Considering the highest calprotectin concentration in ascites was observed in red tube and the lowest LD activity with the centrifugation conditions of 15 minutes at 1500xg, authors suggest using red tube centrifuged for 15 minutes at 1500xg for determining the concentration of calprotectin in ascites.
A possible limitation of our study could be a relatively small number of samples included in the study. The authors believe that the nature of the samples used justifies their small number. A more significant possible limitation of the study concerns the fact that most of the samples included in the study did not meet the criteria for diagnosing SBP and the obtained calprotectin concentrations are relatively small (smaller than in similar studies). Question arises whether the same results would be extrapolated to the higher calprotectin concentrations.
On the other hand, there are numerous novelties of our study. Presented study was performed on an automated biochemical analyzer using an automated method that significantly speeds up the time required for making laboratory test results unlike most literature examples that report the use of ELISA or point of care tests for determining the calprotectin concentration in ascites. Also, automated method is not subject to variability related to laboratory personnel, as is the case with smear examination, which is still the suggested diagnostic method in case of SBP assessment. According to our knowledge, this kind of preanalytical study in ascitic fluid samples has not been conducted yet. The proven influence of different preanalytical conditions on the concentration of calprotectin in ascitic fluid samples once again irrefutably confirms the importance of preanalytical processes in laboratory medicine. This study provides comprehensive analysis of different preanalytical conditions and their influence on the concentration of calprotectin in ascites for future studies.
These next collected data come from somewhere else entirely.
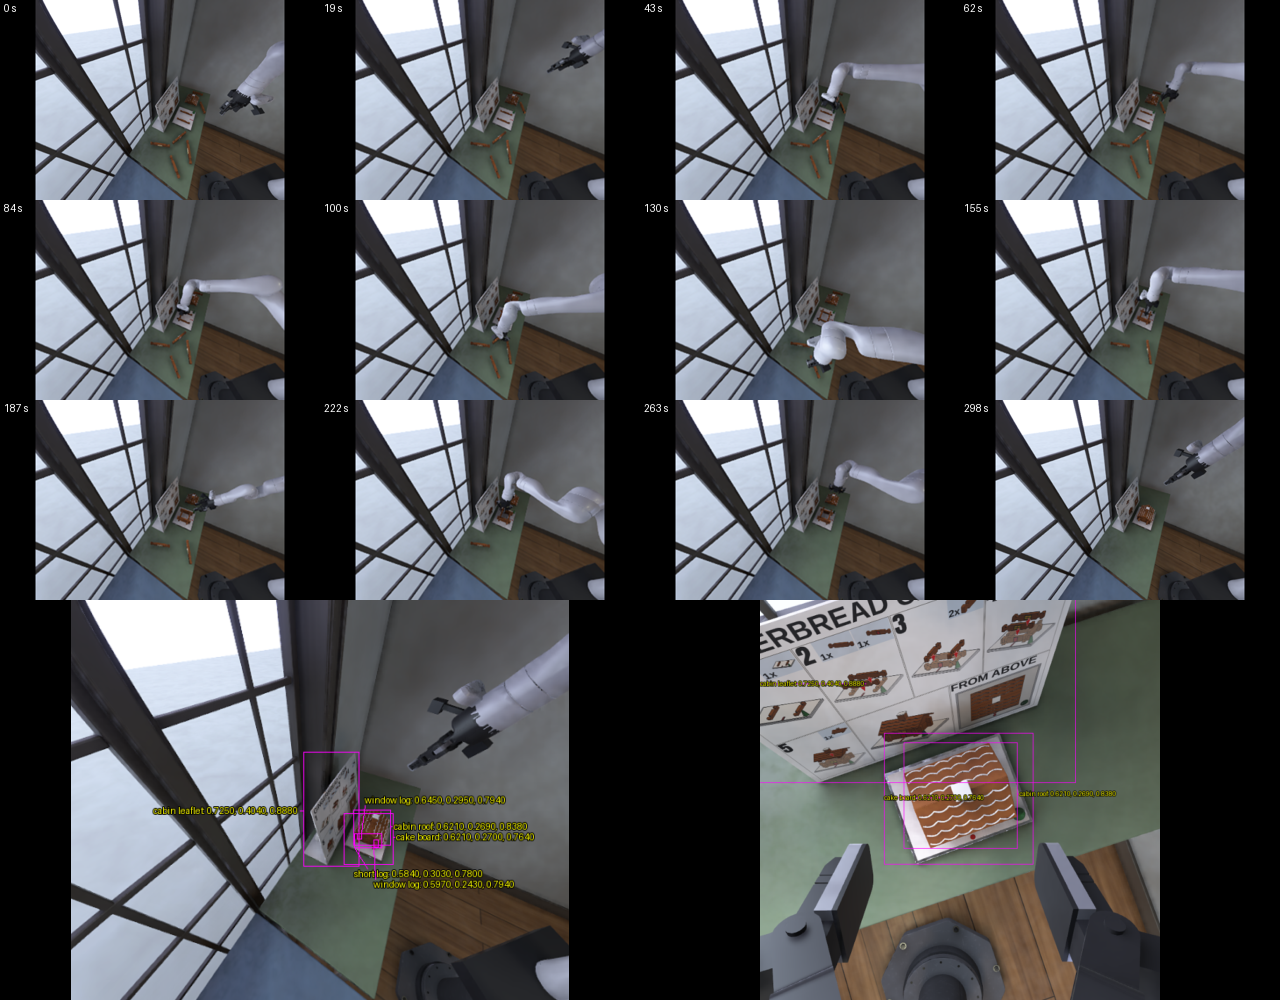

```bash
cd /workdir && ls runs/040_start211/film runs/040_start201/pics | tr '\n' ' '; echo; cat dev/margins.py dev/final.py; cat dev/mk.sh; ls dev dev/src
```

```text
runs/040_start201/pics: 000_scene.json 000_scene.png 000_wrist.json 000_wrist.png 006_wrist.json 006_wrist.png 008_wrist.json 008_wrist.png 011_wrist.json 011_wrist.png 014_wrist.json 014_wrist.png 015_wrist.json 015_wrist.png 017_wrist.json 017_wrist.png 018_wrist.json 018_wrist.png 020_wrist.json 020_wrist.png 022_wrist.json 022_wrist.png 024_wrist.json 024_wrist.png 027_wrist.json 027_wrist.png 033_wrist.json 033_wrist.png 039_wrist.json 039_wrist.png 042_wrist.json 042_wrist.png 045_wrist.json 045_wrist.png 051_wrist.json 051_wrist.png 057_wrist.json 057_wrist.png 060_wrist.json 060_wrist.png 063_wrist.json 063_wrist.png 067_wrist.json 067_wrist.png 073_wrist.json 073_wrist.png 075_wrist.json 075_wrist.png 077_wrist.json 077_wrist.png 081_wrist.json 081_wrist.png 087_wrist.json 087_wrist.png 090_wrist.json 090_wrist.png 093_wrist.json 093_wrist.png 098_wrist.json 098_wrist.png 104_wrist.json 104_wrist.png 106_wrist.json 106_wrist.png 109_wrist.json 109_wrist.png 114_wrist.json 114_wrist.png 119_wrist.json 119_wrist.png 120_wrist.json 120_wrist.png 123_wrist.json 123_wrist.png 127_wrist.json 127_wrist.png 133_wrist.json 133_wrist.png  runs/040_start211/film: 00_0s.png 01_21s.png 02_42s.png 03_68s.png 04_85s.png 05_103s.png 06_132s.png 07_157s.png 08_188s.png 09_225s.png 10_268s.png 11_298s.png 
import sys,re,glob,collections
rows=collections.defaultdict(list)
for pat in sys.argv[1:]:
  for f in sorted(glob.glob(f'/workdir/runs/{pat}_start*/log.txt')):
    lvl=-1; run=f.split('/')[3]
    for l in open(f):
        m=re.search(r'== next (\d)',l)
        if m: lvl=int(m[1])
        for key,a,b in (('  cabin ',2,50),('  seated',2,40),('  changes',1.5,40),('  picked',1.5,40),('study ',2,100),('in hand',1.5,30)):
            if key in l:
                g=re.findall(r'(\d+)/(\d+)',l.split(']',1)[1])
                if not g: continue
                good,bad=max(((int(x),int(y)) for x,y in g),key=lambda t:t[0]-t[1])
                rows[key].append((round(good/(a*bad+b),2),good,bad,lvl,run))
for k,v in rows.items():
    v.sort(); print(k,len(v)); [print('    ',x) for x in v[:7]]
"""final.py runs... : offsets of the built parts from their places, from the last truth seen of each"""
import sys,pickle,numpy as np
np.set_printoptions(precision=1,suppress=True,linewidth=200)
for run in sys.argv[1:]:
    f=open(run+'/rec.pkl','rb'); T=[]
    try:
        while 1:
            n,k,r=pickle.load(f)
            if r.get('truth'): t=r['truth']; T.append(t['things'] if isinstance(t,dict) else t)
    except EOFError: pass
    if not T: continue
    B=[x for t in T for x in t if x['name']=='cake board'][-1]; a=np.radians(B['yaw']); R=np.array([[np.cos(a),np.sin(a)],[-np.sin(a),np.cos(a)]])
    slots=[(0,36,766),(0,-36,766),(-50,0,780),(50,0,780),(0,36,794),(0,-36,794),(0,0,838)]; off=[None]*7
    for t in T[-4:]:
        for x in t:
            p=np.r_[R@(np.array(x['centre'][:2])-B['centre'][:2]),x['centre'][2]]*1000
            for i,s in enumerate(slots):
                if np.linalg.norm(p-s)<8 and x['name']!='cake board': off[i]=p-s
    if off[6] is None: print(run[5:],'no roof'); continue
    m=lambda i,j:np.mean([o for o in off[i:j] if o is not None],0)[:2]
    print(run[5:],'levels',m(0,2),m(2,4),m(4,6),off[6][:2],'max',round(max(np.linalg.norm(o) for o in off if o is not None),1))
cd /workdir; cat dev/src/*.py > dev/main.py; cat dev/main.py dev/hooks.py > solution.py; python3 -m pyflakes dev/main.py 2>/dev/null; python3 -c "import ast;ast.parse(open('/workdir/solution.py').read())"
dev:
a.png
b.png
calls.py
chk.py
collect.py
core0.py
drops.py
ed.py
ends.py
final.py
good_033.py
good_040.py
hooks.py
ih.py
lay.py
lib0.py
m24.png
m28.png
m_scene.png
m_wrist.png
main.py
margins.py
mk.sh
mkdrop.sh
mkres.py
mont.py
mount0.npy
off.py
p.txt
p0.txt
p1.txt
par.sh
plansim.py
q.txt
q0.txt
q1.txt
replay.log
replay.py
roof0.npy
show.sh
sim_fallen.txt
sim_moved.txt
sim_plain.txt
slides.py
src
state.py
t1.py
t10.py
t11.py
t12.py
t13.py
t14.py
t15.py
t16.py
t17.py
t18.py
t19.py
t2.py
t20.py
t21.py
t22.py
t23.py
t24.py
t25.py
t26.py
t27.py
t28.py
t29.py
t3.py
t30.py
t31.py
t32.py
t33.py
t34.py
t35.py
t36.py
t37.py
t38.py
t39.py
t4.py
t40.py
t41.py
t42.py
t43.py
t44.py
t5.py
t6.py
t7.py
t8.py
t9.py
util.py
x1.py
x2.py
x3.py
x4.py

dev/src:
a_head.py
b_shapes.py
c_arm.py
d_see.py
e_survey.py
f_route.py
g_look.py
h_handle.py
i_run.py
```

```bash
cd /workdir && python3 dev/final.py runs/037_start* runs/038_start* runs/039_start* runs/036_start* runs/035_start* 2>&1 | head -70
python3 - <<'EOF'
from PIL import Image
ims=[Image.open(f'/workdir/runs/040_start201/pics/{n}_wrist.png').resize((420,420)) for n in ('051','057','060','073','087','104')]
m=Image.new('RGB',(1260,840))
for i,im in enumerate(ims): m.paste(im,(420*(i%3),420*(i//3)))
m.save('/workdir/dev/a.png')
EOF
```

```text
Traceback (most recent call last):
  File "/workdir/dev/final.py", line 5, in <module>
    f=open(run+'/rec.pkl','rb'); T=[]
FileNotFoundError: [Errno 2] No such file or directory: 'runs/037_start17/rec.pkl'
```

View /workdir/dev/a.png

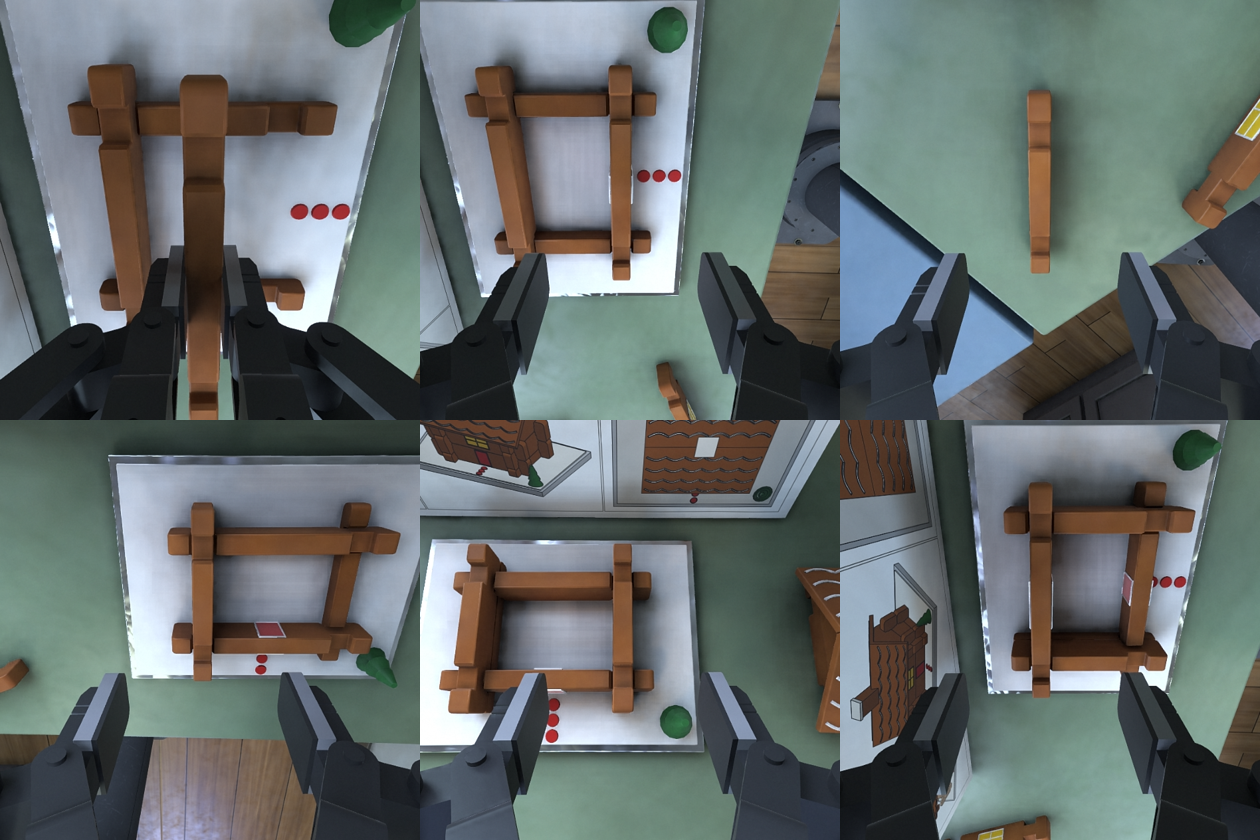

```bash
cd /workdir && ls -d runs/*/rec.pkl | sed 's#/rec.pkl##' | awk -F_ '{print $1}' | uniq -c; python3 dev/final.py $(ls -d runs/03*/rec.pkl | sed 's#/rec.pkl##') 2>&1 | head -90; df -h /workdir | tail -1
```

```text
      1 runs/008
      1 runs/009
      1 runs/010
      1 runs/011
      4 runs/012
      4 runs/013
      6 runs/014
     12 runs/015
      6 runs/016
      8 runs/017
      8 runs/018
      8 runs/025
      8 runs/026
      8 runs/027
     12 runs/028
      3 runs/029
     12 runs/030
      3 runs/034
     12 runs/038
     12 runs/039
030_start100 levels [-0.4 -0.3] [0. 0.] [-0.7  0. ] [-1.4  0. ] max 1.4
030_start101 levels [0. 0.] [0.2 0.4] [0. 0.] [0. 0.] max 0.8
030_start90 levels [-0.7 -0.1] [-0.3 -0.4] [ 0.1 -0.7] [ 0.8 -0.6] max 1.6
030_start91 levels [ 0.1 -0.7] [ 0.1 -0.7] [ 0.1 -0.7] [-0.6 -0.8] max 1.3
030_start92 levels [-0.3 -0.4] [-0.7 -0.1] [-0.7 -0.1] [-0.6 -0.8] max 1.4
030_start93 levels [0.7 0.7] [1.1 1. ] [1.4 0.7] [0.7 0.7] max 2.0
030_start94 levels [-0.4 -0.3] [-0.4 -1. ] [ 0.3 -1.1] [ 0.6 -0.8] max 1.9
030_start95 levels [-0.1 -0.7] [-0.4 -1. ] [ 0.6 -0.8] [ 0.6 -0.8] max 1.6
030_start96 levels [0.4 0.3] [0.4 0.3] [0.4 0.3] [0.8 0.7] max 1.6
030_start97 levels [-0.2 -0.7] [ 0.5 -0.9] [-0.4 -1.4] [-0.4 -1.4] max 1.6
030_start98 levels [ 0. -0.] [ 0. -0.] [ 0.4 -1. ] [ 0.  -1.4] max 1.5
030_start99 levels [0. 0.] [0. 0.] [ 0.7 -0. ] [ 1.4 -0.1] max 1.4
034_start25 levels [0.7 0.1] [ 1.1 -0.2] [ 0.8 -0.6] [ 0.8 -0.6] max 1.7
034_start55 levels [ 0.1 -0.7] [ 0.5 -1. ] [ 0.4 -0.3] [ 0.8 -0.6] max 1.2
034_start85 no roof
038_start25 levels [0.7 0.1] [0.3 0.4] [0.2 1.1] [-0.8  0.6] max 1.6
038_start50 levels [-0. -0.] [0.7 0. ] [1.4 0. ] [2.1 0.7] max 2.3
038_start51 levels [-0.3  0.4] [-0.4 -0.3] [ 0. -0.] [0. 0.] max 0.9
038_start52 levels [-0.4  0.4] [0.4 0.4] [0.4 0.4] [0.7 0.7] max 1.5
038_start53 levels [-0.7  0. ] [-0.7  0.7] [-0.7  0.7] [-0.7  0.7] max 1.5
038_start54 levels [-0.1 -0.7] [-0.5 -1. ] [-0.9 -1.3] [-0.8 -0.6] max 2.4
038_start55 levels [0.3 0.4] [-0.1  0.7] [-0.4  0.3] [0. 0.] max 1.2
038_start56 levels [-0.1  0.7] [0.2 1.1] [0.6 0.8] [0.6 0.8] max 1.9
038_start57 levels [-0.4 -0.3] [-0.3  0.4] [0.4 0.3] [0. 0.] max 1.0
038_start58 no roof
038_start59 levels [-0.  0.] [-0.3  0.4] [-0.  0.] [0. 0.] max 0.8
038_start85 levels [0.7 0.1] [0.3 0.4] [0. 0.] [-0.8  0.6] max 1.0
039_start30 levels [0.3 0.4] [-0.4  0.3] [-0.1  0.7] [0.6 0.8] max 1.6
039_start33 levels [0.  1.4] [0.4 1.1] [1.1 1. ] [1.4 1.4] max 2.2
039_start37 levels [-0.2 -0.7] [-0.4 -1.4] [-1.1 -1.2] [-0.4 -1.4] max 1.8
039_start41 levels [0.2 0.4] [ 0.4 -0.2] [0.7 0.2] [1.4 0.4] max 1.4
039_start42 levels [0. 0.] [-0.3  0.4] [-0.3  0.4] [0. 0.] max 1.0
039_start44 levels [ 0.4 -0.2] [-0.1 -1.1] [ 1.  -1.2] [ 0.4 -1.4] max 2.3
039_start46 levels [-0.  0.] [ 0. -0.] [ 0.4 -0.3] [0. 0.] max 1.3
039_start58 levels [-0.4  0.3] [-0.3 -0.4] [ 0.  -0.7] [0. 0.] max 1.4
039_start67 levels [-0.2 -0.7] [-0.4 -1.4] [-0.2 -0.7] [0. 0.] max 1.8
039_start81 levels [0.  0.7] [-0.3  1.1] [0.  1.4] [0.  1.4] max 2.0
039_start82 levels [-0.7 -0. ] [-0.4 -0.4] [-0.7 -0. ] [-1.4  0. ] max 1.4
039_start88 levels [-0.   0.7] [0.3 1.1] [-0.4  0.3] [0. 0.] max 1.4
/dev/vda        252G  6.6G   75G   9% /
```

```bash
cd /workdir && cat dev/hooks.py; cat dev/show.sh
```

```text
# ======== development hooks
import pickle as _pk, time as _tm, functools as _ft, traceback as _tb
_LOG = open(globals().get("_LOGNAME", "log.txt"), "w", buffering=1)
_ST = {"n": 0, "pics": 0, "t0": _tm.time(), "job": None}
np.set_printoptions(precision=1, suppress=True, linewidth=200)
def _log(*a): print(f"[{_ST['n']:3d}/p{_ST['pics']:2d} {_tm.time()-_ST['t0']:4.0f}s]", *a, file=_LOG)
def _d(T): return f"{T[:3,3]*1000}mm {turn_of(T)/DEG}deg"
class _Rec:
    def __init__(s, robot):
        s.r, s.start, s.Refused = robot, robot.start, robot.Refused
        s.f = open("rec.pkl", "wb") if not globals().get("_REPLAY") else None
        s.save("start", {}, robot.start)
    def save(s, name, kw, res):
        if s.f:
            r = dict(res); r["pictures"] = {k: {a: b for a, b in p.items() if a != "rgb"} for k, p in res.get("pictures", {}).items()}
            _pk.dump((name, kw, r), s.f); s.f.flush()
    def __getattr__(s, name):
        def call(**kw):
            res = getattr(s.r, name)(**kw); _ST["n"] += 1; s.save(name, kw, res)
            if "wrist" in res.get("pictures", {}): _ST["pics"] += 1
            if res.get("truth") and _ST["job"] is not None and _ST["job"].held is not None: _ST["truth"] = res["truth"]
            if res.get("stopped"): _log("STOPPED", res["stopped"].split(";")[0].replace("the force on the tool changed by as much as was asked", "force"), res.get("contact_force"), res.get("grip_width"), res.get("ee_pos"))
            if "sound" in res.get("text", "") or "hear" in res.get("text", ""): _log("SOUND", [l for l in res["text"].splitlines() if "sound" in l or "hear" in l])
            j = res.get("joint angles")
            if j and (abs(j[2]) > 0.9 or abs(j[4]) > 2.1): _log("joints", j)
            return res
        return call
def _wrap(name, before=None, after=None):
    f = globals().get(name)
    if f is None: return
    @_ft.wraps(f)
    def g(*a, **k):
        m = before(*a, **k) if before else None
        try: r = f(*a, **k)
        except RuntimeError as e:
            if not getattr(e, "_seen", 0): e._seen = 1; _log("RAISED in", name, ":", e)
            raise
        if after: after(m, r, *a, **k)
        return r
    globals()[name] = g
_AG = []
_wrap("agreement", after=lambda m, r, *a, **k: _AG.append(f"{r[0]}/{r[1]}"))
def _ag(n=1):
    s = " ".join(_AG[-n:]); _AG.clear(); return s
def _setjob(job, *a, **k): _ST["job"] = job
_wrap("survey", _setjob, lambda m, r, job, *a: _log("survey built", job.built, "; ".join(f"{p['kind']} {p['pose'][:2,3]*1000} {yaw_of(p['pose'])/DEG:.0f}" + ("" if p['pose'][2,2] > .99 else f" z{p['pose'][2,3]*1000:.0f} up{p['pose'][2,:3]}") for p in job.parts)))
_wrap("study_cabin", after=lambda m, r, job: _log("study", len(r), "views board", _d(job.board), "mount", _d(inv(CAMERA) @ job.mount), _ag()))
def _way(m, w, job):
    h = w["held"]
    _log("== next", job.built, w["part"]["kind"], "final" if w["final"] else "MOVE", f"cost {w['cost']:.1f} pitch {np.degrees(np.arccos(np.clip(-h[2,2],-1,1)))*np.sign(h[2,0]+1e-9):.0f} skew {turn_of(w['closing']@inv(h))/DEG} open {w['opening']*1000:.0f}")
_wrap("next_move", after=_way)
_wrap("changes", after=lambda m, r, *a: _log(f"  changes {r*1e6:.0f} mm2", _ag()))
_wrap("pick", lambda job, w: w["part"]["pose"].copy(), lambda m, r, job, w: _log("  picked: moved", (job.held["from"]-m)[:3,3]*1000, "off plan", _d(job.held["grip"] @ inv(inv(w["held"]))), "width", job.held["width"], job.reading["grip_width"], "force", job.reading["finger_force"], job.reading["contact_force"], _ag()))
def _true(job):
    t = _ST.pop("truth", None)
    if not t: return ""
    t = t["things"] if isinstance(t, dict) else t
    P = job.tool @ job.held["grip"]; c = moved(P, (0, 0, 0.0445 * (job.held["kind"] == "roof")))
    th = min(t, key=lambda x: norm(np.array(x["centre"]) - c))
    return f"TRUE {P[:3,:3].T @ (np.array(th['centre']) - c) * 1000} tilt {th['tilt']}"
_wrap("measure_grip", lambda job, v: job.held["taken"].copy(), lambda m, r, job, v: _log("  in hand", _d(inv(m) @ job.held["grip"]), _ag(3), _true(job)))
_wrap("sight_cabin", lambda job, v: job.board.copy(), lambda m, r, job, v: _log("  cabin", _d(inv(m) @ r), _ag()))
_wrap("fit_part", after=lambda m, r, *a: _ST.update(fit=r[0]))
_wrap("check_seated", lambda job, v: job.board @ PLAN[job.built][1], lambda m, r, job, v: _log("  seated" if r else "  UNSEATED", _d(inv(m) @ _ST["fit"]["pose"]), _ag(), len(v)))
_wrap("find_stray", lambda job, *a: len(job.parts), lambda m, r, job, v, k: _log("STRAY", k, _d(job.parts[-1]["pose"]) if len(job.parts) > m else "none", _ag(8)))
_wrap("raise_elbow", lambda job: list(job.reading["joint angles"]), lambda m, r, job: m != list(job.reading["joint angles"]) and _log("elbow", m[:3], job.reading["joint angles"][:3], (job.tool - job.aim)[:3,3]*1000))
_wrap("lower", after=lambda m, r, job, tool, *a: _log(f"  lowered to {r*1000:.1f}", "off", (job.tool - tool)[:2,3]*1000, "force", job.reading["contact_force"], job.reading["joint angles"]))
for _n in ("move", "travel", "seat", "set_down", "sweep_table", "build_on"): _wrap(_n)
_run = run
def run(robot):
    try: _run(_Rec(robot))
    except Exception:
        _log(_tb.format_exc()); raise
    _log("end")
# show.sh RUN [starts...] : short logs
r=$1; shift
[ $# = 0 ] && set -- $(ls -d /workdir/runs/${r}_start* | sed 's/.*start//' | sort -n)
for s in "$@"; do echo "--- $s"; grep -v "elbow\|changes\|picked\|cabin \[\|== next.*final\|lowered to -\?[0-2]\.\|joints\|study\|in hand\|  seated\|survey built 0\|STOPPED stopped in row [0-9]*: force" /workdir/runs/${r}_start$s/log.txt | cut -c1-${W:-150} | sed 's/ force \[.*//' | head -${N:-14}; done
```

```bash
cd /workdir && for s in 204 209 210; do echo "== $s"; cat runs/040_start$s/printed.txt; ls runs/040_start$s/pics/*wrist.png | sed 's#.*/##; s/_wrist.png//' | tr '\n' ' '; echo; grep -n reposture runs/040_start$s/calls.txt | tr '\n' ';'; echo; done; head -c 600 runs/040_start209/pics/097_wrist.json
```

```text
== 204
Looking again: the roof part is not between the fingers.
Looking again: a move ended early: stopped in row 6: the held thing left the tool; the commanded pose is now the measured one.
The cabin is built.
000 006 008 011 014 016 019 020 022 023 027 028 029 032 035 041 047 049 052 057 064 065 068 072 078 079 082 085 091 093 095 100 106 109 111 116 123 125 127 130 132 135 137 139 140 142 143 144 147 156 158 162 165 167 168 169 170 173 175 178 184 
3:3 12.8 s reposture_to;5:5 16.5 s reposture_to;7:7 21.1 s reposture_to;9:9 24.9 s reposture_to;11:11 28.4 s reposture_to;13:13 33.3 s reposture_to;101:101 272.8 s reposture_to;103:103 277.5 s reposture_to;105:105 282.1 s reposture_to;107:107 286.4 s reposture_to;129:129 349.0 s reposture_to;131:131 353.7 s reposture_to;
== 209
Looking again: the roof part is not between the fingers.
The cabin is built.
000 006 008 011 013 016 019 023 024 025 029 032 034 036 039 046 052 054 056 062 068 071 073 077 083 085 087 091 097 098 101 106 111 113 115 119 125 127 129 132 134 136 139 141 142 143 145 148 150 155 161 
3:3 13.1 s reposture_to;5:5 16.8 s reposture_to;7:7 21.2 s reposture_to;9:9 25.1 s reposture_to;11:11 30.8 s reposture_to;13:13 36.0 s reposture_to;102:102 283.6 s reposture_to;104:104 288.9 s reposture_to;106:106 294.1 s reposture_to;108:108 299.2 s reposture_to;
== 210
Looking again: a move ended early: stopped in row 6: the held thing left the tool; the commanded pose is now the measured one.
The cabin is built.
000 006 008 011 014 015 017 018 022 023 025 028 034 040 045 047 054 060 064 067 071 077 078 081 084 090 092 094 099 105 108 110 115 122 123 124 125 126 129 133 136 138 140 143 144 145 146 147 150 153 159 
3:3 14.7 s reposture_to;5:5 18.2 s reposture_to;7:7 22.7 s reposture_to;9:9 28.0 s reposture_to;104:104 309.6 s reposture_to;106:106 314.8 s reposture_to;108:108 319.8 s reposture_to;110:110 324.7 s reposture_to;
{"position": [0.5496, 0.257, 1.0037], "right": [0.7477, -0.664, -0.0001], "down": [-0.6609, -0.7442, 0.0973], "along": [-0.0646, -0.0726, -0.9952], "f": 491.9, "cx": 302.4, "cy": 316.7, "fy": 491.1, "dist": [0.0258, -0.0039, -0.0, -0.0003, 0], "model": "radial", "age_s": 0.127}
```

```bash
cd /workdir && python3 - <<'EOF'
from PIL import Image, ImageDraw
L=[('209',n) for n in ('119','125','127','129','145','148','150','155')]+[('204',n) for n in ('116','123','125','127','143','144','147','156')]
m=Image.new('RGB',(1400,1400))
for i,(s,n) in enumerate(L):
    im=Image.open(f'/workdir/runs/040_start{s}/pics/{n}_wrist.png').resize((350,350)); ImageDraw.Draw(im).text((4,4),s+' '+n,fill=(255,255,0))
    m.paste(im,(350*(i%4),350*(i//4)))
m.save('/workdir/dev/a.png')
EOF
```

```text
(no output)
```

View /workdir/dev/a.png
Extravascular body fluids are a relatively unexplored area in the laboratory medicine and therefore provide wide possibilities in the diagnostic field in the future. However, before being introduced into the routine clinical practice, these new sample types require the satisfaction of clearly set quality criteria in the area of method validation. Clearly defining the basic preanalytical conditions, such as the type of test tubes and centrifugation conditions, are one of them. We would like to emphasize that there is a significant difference between the concentration of calprotectin in ascitic fluid using different test tubes and under different conditions of centrifugation. In conclusion, considering the observed difference between the concentration of calprotectin in various preanalytical conditions, to determine the concentration of calprotectin in ascites, we suggest sampling in a test tube with a red cap and centrifugation conditions of 15 minutes and 1500xg which is in accordance with relevant national and international guidelines (14, 15).